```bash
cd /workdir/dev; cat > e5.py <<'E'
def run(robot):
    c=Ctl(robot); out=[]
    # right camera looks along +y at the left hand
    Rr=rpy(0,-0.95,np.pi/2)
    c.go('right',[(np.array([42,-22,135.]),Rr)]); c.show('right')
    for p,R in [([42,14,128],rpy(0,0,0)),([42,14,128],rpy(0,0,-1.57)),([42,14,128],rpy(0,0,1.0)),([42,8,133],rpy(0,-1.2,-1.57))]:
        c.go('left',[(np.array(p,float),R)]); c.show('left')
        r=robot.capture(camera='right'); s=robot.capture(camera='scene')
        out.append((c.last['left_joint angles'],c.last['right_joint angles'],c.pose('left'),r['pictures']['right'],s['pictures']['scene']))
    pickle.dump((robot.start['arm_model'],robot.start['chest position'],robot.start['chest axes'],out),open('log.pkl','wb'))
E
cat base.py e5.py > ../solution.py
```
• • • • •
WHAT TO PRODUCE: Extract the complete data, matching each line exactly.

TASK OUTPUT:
```bash
cd /workdir/dev; cat > e5.py <<'E'
def run(robot):
    c=Ctl(robot); out=[]
    # right camera looks along +y at the left hand
    Rr=rpy(0,-0.95,np.pi/2)
    c.go('right',[(np.array([42,-22,135.]),Rr)]); c.show('right')
    for p,R in [([42,14,128],rpy(0,0,0)),([42,14,128],rpy(0,0,-1.57)),([42,14,128],rpy(0,0,1.0)),([42,8,133],rpy(0,-1.2,-1.57))]:
        c.go('left',[(np.array(p,float),R)]); c.show('left')
        r=robot.capture(camera='right'); s=robot.capture(camera='scene')
        out.append((c.last['left_joint angles'],c.last['right_joint angles'],c.pose('left'),r['pictures']['right'],s['pictures']['scene']))
    pickle.dump((robot.start['arm_model'],robot.start['chest position'],robot.start['chest axes'],out),open('log.pkl','wb'))
E
cat base.py e5.py > ../solution.py
```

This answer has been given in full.